A ideia do mecanicismo nos conduz a uma outra ideia que é a do determinismo do movimento desse mecanismo. Pelos cálculos da astro-física podemos determinar onde estarão o corpo celeste A, B, C no tempo x, y, z. Crer que podemos fazer o mesmo com os preços é acreditar num quadrado redondo. Esse positivismo nas ciências sociais deu origem a construção de milhares de modelos, principalmente na economia, porém, nunca nenhum desses modelos conseguiu prever as várias crises financeiras nacionais e internacionais, eles nunca conseguiram prever nenhuma crise económica. Porquê? Eis a pergunta.

Não queremos, de modo algum, desmerecer os esforços gigantescos e esplendorosos feitos na área da física mecânica mas apenas dar uma notícia que é que o mecanismo, conforme já está arqui-provado, só funciona no universo macrofísico, enquanto no campo da microfísica como a física atómica e subatómica, ela falha redondamente.

Partindo desse ponto, podíamos ser tentados a pensar que o mecanicismo funciona na macroeconomia, por exemplo, e não na microeconomia. Porém, sabe-se que ela não funciona nem num, nem noutro campo. Nunca conseguiu-se prever a crise das taxas de juro e das taxas de câmbio com recurso aos nossos modelos mecanicistas mais famosamente conhecidos como modelos econométricos.
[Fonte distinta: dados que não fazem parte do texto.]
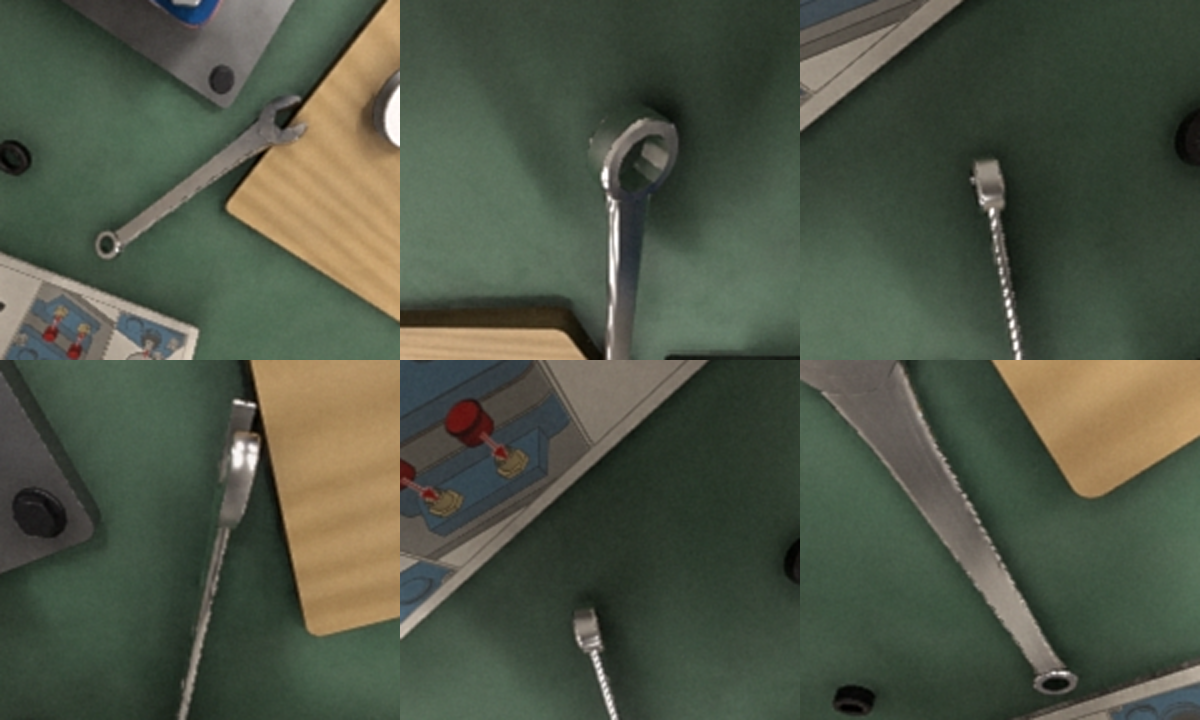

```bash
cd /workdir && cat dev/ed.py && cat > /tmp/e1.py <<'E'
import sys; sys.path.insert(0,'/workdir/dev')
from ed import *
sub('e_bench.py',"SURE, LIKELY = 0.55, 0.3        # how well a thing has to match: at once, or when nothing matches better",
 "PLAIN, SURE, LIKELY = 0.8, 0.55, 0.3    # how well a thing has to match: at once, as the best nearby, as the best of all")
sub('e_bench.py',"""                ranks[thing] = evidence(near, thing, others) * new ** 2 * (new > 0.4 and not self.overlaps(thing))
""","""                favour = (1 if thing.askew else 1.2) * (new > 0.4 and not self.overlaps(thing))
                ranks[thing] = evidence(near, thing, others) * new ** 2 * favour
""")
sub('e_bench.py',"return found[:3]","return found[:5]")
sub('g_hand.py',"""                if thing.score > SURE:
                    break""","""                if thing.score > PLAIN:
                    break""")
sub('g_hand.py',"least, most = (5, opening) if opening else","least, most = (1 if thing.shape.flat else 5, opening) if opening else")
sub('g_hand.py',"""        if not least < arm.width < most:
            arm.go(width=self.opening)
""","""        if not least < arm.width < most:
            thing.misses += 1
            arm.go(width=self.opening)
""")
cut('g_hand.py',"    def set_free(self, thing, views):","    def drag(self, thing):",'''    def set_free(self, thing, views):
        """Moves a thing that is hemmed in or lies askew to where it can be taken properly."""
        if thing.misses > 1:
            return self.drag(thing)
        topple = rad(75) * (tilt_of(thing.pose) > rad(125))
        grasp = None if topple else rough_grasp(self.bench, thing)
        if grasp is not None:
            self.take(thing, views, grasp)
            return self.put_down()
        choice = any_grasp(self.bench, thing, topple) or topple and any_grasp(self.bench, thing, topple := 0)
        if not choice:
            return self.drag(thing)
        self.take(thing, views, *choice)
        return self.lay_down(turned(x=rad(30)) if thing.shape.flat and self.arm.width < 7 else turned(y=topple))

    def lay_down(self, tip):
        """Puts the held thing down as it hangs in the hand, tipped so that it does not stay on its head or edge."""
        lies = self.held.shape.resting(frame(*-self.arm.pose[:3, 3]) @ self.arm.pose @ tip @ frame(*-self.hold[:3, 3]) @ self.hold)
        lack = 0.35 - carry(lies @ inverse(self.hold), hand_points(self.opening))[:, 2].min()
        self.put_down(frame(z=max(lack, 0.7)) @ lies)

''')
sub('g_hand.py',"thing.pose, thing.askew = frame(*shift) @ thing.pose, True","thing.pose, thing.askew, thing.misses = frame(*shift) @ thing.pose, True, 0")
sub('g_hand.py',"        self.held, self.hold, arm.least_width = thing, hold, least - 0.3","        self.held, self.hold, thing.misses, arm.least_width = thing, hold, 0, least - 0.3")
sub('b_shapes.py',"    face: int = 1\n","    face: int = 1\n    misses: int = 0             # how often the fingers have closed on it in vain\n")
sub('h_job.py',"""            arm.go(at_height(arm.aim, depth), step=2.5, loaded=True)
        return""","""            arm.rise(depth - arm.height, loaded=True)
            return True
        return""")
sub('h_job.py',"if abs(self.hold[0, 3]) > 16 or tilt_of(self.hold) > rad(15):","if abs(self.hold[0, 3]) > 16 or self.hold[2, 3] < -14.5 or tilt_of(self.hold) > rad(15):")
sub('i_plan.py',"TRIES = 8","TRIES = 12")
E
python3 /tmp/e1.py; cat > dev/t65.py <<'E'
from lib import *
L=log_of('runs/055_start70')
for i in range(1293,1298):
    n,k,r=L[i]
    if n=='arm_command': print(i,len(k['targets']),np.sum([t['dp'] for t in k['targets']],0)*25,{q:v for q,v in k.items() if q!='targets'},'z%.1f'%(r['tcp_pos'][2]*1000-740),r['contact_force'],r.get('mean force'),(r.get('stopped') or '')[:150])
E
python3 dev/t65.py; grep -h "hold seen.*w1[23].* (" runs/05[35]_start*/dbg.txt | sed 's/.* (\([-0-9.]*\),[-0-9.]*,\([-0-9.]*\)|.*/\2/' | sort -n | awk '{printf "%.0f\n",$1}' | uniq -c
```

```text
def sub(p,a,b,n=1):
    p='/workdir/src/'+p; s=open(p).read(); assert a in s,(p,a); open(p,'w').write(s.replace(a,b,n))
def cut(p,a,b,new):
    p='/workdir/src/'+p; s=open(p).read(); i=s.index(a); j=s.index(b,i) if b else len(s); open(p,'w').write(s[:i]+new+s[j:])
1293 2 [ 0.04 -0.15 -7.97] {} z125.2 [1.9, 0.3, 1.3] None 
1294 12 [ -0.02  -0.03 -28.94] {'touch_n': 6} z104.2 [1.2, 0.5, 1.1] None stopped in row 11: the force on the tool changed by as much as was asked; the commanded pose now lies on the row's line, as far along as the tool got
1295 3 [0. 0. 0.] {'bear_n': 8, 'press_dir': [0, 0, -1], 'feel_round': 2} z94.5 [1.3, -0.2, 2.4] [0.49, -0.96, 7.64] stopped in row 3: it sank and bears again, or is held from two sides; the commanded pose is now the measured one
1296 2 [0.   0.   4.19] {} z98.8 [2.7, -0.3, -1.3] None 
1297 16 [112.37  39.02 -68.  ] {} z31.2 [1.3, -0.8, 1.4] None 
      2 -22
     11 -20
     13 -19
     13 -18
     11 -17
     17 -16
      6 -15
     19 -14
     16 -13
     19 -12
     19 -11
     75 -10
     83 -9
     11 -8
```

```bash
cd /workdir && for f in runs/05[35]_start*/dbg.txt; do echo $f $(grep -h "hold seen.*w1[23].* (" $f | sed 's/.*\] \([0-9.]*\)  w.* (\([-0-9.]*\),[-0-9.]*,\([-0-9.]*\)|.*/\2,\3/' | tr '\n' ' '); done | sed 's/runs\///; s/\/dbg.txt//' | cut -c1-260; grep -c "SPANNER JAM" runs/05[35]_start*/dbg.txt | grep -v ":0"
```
Esses modelos falharam, falham e continuarão falhando pelos séculos dos séculos porque o fundamento da realidade económica é microeconómica e não macroeconómica. A macroeconomia é uma ficção que você constrói por cima da microeconomia. As taxas de juro, as taxas de câmbio, conhecidos também como os grandes preços não valem nada sem a existência dos pequenos preços ou preços relativos como os preços da banana, do pão, do combustível, etc.

No campo do micro, não há determinismo mas sim livre-arbítrio, de modo que você não pode ter uma equação para explicar isso. Você pode dizer: no verão, o preço da geleira será mais alto, porém, isso não impede que um vendedor, agindo na contra-mão da racionalidade económica, decida vender suas geleiras a um preço promocional.

Uma vez que o consumidor e o produtor agem conforme seu livre-arbítrio e não conforme a uma regra predeterminada, prever as suas acções é um empreedimento probabilístico infrutífero. Com isso não se quer desencorajar a actividade especulativa das ciências sociais e sua produção de leis gerais. Porém, importa não perder de vista que uma coisa são as leis gerais e que outras bem diferentes são a realidade específica e concreta de cada indivíduo, de cada actor social.

Por exemplo, em economia, sabe-se que a lei da procura de um bem normal diz o seguinte: “coeteris paribus, se o preço de um bem X aumentar, a quantidade procurada desse bem irá reduzir”. Ora, o que isso é a não ser apenas uma regra geral. Porém, o consumidor deve reduzir sempre a quantidade demandada do bem X quando seu preço aumentar? Não me parece sensato. Não somos uma máquina, de modo que temos que examinar a nossa situação particular e concreta e elucidar a tensão que existe entre aquela regra geral e a nossa situação particular e concreta. É a isso que se chama o exercício da sabedoria.

Porém, neste país, as pessoas só se limitam a repetir o que está contido nos manuais sem, ao menos, deixar passar aquilo pelo filtro da sua inteligência. Elas imaginam que por decorarem e repetirem que nem papagaios todas as regras gerais, ou leis, das suas disciplinas académicas que isso é sinónimo de inteligência e não sabem que inteligência, longe de ser a capacidade operacional, conforme é medida pelos testes de Q.I, (1) é a capacidade de descobrir a verdade.

Nunca encontrei ninguém neste país, nem mesmo entre os professores mais conceituados de ciência económica que não se debruçassem sobre “o mecanismo de preço” com  ares de quem estava anunciando a última palavra do saber, a panaceia para todos os males, sem se dar conta do grande erro de que estava sendo paladino.

Nota:

(1)          Eu acredito no Q.I., mas não nos testes de Q.I. porque estes não medem a inteligência mas sim a capacidade operacional, que é algo totalmente diferente.